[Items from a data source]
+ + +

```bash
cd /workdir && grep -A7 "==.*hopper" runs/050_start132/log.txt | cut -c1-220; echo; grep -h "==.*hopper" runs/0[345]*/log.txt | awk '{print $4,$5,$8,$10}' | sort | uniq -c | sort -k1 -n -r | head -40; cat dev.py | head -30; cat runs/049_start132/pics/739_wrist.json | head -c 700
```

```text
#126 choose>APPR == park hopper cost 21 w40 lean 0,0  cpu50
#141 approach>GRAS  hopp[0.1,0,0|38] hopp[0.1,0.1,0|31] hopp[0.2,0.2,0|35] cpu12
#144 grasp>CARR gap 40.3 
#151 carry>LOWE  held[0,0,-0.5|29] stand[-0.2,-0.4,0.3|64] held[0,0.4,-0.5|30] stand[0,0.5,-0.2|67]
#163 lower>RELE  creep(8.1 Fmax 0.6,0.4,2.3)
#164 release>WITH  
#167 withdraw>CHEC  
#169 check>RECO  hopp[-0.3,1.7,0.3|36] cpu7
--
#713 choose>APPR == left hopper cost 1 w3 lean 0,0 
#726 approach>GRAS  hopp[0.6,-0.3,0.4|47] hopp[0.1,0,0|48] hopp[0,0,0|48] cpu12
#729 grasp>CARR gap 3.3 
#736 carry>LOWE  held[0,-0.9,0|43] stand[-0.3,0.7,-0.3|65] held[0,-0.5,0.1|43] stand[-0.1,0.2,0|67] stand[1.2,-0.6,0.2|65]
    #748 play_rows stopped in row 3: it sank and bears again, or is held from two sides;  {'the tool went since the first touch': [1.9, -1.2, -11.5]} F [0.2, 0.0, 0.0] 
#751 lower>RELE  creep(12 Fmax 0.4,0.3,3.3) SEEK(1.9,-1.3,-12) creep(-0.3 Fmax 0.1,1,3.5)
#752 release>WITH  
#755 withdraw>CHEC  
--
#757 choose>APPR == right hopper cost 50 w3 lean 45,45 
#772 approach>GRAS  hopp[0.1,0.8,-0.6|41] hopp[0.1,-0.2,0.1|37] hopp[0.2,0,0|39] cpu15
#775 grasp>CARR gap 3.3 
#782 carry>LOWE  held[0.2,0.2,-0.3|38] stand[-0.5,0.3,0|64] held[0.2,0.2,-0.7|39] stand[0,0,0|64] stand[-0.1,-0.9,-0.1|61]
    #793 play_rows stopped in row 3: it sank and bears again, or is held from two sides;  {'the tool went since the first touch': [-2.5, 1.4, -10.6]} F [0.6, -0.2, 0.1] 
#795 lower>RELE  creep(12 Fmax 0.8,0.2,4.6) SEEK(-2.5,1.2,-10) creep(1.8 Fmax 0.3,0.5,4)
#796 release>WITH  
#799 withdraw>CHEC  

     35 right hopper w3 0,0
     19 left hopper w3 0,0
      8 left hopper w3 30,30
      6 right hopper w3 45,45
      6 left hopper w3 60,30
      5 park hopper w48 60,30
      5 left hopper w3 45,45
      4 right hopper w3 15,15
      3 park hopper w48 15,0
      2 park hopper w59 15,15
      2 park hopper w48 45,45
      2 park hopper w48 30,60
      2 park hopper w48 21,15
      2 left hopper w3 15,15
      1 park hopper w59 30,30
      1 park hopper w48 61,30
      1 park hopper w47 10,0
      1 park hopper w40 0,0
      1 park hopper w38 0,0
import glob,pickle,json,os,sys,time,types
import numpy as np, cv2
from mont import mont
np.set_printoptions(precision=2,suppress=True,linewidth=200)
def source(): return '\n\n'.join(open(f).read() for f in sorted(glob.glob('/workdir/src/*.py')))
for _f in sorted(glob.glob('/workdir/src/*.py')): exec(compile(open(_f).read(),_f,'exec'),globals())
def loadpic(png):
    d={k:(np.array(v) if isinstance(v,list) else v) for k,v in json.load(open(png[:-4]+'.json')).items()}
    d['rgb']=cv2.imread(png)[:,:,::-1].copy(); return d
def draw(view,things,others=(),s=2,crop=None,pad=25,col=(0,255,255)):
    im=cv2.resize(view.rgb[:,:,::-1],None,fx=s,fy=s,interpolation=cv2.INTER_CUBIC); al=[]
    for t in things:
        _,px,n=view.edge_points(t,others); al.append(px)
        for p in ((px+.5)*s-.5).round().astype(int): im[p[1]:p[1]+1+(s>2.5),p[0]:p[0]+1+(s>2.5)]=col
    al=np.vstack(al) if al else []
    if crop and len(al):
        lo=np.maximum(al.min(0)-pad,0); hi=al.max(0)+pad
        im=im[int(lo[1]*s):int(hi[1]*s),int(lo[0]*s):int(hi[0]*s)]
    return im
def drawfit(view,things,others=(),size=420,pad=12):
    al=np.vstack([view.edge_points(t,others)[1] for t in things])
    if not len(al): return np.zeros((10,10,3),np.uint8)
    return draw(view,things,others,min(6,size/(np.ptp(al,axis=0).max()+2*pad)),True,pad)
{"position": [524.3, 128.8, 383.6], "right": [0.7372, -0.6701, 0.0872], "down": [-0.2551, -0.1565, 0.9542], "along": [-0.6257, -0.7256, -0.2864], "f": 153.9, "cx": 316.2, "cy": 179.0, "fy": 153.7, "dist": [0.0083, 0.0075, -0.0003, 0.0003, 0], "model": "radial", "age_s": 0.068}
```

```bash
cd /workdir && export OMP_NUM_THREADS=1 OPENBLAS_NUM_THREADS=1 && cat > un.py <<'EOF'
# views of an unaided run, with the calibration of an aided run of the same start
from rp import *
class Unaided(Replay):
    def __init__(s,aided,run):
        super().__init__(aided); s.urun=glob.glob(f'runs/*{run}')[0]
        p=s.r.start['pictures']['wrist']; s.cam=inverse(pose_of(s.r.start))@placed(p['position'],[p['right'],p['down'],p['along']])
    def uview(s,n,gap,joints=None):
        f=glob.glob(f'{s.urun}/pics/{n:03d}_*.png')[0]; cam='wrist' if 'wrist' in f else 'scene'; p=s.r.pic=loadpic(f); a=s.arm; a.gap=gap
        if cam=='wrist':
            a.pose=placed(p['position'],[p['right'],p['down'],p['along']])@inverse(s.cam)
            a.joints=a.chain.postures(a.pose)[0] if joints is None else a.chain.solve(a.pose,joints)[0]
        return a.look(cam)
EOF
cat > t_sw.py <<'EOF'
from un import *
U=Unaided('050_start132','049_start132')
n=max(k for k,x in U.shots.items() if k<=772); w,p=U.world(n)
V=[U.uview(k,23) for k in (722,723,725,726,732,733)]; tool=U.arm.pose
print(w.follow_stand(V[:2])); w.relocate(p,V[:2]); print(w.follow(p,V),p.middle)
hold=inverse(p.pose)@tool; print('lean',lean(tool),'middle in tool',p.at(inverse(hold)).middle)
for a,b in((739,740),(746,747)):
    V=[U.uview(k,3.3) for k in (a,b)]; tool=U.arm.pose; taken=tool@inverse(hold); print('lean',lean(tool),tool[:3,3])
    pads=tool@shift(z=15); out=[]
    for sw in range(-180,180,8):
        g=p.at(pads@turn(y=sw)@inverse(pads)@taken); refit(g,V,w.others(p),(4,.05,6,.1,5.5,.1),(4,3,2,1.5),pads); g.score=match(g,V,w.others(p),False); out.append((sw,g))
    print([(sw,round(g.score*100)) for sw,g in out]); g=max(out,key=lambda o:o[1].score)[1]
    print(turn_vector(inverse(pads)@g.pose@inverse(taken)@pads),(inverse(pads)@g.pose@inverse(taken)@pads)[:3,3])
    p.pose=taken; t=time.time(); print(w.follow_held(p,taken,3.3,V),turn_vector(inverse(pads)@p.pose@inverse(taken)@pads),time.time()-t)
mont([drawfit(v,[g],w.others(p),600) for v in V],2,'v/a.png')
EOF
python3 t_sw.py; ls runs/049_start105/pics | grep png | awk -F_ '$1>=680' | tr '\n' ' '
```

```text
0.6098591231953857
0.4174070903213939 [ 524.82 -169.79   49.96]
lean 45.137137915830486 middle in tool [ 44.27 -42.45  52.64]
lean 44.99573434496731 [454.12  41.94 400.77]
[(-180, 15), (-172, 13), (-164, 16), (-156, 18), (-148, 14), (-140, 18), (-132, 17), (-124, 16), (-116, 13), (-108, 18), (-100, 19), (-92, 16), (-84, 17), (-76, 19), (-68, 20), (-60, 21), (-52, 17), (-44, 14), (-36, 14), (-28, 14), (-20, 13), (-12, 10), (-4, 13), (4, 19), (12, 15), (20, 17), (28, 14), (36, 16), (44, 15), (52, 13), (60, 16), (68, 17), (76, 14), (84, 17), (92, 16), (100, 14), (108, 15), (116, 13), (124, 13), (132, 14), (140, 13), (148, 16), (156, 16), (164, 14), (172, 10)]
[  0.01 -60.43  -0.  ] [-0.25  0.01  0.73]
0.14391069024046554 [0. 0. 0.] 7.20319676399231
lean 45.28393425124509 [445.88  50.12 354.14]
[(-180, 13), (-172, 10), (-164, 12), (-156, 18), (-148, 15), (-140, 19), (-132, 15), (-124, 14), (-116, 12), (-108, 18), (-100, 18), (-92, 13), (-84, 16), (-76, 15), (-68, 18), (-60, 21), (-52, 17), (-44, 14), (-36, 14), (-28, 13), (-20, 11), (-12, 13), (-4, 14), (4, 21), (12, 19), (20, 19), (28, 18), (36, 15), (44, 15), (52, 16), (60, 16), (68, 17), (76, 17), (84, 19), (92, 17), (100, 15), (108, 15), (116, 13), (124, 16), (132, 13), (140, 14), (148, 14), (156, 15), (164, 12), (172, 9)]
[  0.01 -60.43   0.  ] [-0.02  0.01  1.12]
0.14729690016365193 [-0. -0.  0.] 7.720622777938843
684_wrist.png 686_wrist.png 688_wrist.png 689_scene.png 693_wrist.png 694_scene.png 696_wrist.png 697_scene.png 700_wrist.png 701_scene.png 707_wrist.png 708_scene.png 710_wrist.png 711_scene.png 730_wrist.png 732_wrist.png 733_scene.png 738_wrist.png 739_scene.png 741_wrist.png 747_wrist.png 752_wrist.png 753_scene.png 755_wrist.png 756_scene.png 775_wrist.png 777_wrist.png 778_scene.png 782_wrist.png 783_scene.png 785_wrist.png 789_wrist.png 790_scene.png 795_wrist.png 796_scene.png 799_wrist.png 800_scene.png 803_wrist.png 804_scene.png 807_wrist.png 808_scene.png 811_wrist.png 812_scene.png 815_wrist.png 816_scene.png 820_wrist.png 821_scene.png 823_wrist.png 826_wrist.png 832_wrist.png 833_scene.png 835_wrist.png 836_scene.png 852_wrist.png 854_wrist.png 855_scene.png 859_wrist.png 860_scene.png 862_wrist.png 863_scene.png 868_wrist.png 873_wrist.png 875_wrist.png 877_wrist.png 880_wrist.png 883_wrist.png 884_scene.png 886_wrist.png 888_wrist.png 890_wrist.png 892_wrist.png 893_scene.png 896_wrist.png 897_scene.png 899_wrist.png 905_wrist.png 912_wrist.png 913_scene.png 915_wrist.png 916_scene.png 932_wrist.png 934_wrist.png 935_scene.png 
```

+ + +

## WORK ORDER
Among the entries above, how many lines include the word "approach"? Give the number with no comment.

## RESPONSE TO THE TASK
3